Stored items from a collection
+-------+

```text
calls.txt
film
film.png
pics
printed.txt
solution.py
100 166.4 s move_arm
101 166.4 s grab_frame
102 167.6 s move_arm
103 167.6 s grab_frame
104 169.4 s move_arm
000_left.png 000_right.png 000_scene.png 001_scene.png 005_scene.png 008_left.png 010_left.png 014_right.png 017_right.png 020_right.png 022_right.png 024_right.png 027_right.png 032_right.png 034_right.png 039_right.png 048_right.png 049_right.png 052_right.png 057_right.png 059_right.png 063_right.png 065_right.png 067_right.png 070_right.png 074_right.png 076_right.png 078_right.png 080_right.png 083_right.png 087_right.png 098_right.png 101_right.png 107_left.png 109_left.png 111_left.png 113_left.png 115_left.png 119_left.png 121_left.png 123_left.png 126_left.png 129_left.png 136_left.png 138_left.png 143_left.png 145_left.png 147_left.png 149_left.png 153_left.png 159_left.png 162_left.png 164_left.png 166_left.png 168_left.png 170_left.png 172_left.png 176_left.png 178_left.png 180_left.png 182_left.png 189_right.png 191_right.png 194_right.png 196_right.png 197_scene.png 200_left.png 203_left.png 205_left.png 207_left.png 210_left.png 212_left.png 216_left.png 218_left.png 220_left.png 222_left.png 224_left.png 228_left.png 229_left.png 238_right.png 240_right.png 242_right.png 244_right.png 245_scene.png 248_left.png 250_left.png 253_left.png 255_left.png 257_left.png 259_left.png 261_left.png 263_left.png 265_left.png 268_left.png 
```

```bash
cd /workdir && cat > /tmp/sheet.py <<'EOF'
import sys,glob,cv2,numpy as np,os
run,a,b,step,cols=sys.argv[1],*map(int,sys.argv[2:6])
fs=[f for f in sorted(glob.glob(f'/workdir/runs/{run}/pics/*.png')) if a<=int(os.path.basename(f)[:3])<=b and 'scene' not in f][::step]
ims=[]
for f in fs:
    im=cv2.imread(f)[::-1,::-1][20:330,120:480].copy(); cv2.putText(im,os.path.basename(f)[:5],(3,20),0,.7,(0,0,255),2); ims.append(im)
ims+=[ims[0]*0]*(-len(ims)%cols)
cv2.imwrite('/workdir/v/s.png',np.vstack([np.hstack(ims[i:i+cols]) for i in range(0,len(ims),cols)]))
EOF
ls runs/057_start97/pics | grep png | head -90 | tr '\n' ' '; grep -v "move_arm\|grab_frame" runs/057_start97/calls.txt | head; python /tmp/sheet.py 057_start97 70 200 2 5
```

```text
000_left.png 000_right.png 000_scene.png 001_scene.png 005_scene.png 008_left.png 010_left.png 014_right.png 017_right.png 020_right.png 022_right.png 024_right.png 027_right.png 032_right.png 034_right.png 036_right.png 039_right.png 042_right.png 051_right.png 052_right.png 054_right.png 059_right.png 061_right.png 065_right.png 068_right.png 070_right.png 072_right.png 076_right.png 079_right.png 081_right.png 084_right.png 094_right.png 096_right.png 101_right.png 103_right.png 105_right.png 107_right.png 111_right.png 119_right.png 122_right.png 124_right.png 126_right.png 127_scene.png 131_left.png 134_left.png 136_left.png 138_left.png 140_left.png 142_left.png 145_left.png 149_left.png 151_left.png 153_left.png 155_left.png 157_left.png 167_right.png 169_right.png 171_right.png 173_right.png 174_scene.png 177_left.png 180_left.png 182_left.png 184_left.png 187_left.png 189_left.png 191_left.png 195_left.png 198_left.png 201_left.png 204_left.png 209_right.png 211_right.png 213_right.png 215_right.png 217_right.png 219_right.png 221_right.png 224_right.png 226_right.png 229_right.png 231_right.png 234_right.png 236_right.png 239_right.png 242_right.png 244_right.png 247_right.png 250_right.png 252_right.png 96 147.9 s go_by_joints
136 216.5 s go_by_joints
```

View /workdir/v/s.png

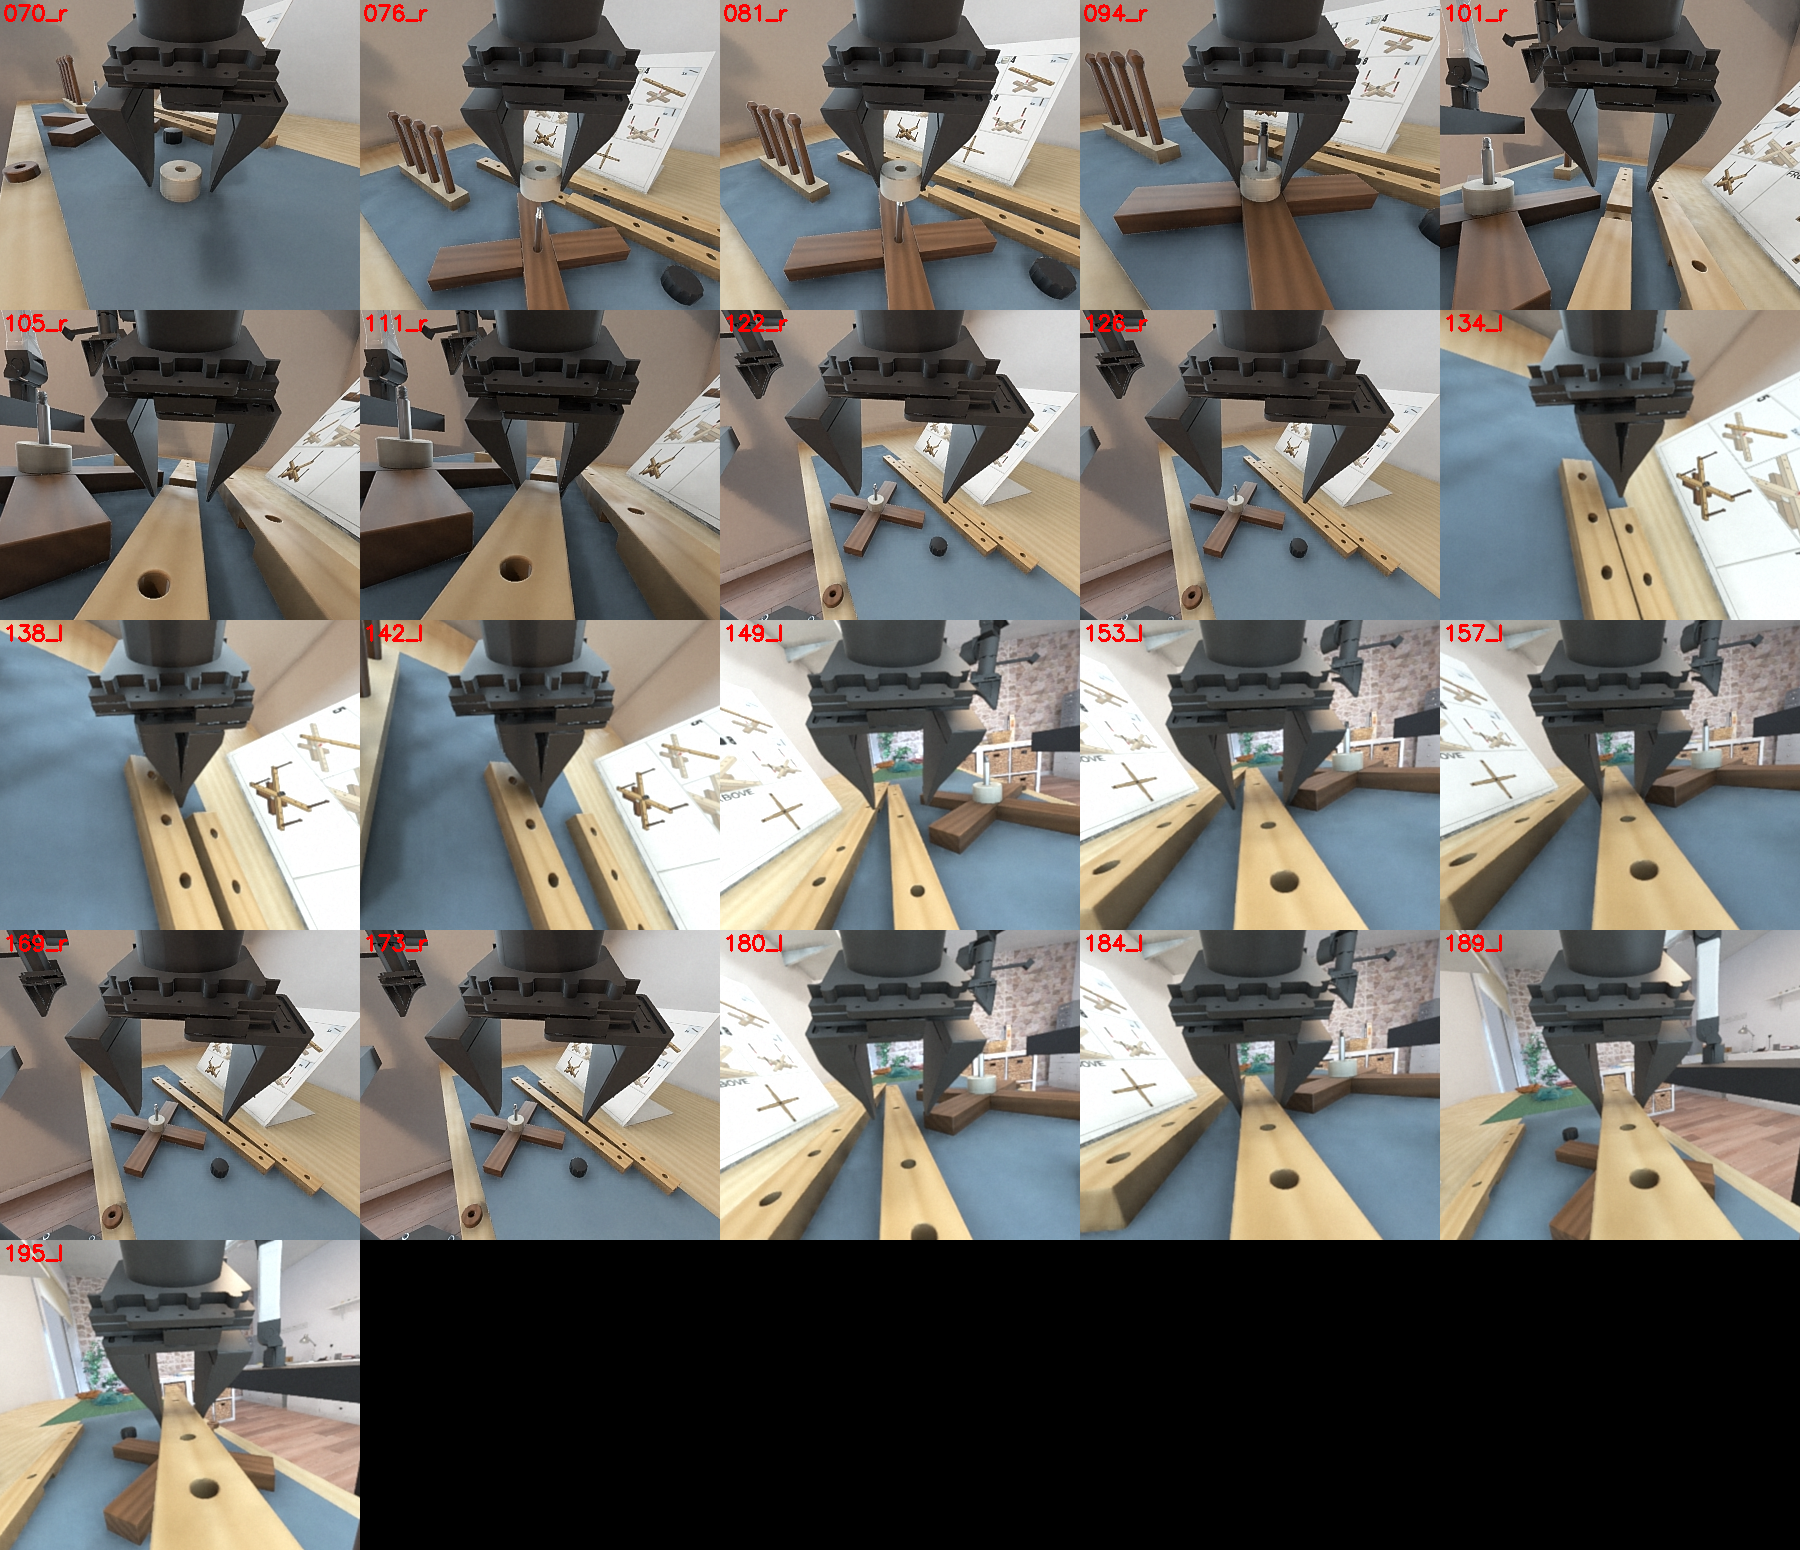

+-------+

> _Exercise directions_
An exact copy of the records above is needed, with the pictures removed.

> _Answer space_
```text
calls.txt
film
film.png
pics
printed.txt
solution.py
100 166.4 s move_arm
101 166.4 s grab_frame
102 167.6 s move_arm
103 167.6 s grab_frame
104 169.4 s move_arm
000_left.png 000_right.png 000_scene.png 001_scene.png 005_scene.png 008_left.png 010_left.png 014_right.png 017_right.png 020_right.png 022_right.png 024_right.png 027_right.png 032_right.png 034_right.png 039_right.png 048_right.png 049_right.png 052_right.png 057_right.png 059_right.png 063_right.png 065_right.png 067_right.png 070_right.png 074_right.png 076_right.png 078_right.png 080_right.png 083_right.png 087_right.png 098_right.png 101_right.png 107_left.png 109_left.png 111_left.png 113_left.png 115_left.png 119_left.png 121_left.png 123_left.png 126_left.png 129_left.png 136_left.png 138_left.png 143_left.png 145_left.png 147_left.png 149_left.png 153_left.png 159_left.png 162_left.png 164_left.png 166_left.png 168_left.png 170_left.png 172_left.png 176_left.png 178_left.png 180_left.png 182_left.png 189_right.png 191_right.png 194_right.png 196_right.png 197_scene.png 200_left.png 203_left.png 205_left.png 207_left.png 210_left.png 212_left.png 216_left.png 218_left.png 220_left.png 222_left.png 224_left.png 228_left.png 229_left.png 238_right.png 240_right.png 242_right.png 244_right.png 245_scene.png 248_left.png 250_left.png 253_left.png 255_left.png 257_left.png 259_left.png 261_left.png 263_left.png 265_left.png 268_left.png 
```

```bash
cd /workdir && cat > /tmp/sheet.py <<'EOF'
import sys,glob,cv2,numpy as np,os
run,a,b,step,cols=sys.argv[1],*map(int,sys.argv[2:6])
fs=[f for f in sorted(glob.glob(f'/workdir/runs/{run}/pics/*.png')) if a<=int(os.path.basename(f)[:3])<=b and 'scene' not in f][::step]
ims=[]
for f in fs:
    im=cv2.imread(f)[::-1,::-1][20:330,120:480].copy(); cv2.putText(im,os.path.basename(f)[:5],(3,20),0,.7,(0,0,255),2); ims.append(im)
ims+=[ims[0]*0]*(-len(ims)%cols)
cv2.imwrite('/workdir/v/s.png',np.vstack([np.hstack(ims[i:i+cols]) for i in range(0,len(ims),cols)]))
EOF
ls runs/057_start97/pics | grep png | head -90 | tr '\n' ' '; grep -v "move_arm\|grab_frame" runs/057_start97/calls.txt | head; python /tmp/sheet.py 057_start97 70 200 2 5
```

```text
000_left.png 000_right.png 000_scene.png 001_scene.png 005_scene.png 008_left.png 010_left.png 014_right.png 017_right.png 020_right.png 022_right.png 024_right.png 027_right.png 032_right.png 034_right.png 036_right.png 039_right.png 042_right.png 051_right.png 052_right.png 054_right.png 059_right.png 061_right.png 065_right.png 068_right.png 070_right.png 072_right.png 076_right.png 079_right.png 081_right.png 084_right.png 094_right.png 096_right.png 101_right.png 103_right.png 105_right.png 107_right.png 111_right.png 119_right.png 122_right.png 124_right.png 126_right.png 127_scene.png 131_left.png 134_left.png 136_left.png 138_left.png 140_left.png 142_left.png 145_left.png 149_left.png 151_left.png 153_left.png 155_left.png 157_left.png 167_right.png 169_right.png 171_right.png 173_right.png 174_scene.png 177_left.png 180_left.png 182_left.png 184_left.png 187_left.png 189_left.png 191_left.png 195_left.png 198_left.png 201_left.png 204_left.png 209_right.png 211_right.png 213_right.png 215_right.png 217_right.png 219_right.png 221_right.png 224_right.png 226_right.png 229_right.png 231_right.png 234_right.png 236_right.png 239_right.png 242_right.png 244_right.png 247_right.png 250_right.png 252_right.png 96 147.9 s go_by_joints
136 216.5 s go_by_joints
```

View /workdir/v/s.png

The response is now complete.